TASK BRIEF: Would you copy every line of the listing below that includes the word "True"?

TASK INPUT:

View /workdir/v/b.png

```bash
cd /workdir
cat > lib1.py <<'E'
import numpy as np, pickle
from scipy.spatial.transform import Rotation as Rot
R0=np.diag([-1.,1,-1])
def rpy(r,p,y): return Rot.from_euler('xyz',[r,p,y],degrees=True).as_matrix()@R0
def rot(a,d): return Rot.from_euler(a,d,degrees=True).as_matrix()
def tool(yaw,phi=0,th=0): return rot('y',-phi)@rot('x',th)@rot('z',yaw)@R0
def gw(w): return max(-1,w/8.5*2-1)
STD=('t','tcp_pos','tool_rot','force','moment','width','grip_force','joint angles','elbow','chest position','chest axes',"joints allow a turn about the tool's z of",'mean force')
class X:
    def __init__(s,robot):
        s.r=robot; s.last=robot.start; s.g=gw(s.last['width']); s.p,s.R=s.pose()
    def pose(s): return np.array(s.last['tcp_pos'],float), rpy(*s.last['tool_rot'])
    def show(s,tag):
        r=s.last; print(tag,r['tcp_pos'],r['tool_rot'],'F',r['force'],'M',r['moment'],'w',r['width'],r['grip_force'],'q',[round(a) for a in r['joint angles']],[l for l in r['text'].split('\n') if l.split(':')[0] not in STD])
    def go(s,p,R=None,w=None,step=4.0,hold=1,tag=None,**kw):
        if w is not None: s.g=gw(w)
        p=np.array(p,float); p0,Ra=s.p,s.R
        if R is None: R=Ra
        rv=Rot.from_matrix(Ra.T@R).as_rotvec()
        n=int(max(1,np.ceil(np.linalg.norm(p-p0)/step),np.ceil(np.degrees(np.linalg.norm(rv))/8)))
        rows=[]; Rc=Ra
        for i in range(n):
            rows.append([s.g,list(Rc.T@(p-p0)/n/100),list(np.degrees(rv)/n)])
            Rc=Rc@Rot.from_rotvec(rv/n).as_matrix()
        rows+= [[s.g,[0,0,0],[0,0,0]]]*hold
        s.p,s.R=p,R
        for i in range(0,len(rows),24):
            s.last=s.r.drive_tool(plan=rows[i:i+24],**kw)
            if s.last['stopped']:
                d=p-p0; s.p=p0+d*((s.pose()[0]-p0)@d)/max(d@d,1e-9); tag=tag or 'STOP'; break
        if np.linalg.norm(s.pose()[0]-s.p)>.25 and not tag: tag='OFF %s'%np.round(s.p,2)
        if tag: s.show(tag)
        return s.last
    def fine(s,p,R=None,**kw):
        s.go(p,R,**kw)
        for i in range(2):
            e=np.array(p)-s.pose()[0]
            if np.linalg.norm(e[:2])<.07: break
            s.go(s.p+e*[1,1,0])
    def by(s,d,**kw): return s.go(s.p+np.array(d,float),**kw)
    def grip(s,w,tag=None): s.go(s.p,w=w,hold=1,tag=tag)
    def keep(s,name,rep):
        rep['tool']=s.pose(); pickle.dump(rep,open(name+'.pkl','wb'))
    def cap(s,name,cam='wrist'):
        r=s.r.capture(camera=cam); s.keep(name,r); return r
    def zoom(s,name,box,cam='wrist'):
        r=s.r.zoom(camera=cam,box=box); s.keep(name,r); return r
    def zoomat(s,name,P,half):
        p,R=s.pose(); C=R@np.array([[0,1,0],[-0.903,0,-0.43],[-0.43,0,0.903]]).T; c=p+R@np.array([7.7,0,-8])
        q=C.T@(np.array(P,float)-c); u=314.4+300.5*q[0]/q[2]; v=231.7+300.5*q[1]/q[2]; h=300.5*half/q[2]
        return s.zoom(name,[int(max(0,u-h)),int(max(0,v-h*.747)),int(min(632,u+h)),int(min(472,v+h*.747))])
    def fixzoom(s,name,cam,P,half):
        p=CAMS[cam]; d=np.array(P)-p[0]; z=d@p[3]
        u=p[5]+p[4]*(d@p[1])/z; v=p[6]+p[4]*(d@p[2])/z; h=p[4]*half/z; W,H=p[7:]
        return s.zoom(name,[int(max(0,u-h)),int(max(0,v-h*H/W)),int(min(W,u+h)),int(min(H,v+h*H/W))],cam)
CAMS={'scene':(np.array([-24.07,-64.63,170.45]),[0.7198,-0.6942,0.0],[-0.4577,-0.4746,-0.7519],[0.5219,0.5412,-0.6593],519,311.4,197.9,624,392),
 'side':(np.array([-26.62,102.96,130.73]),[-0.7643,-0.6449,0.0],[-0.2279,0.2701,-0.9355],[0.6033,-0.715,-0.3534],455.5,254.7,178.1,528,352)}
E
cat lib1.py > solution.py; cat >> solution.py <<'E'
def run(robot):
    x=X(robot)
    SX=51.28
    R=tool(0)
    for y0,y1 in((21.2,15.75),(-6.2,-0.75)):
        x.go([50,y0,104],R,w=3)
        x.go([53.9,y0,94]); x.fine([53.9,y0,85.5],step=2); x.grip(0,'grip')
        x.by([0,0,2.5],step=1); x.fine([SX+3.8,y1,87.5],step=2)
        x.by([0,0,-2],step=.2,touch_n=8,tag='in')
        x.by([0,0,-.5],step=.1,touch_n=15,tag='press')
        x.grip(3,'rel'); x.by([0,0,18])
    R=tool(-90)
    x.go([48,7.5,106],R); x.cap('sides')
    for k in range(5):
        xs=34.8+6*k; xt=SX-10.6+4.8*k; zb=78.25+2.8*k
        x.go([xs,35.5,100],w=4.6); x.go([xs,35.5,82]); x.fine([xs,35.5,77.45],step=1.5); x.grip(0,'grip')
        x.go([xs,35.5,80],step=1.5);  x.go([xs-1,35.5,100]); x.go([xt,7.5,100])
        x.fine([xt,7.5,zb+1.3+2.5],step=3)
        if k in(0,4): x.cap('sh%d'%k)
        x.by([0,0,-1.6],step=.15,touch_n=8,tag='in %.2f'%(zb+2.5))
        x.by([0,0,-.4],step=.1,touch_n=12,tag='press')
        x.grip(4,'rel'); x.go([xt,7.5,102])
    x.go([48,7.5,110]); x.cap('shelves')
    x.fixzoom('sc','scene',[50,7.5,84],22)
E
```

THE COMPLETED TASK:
def rpy(r,p,y): return Rot.from_euler('xyz',[r,p,y],degrees=True).as_matrix()@R0
def rot(a,d): return Rot.from_euler(a,d,degrees=True).as_matrix()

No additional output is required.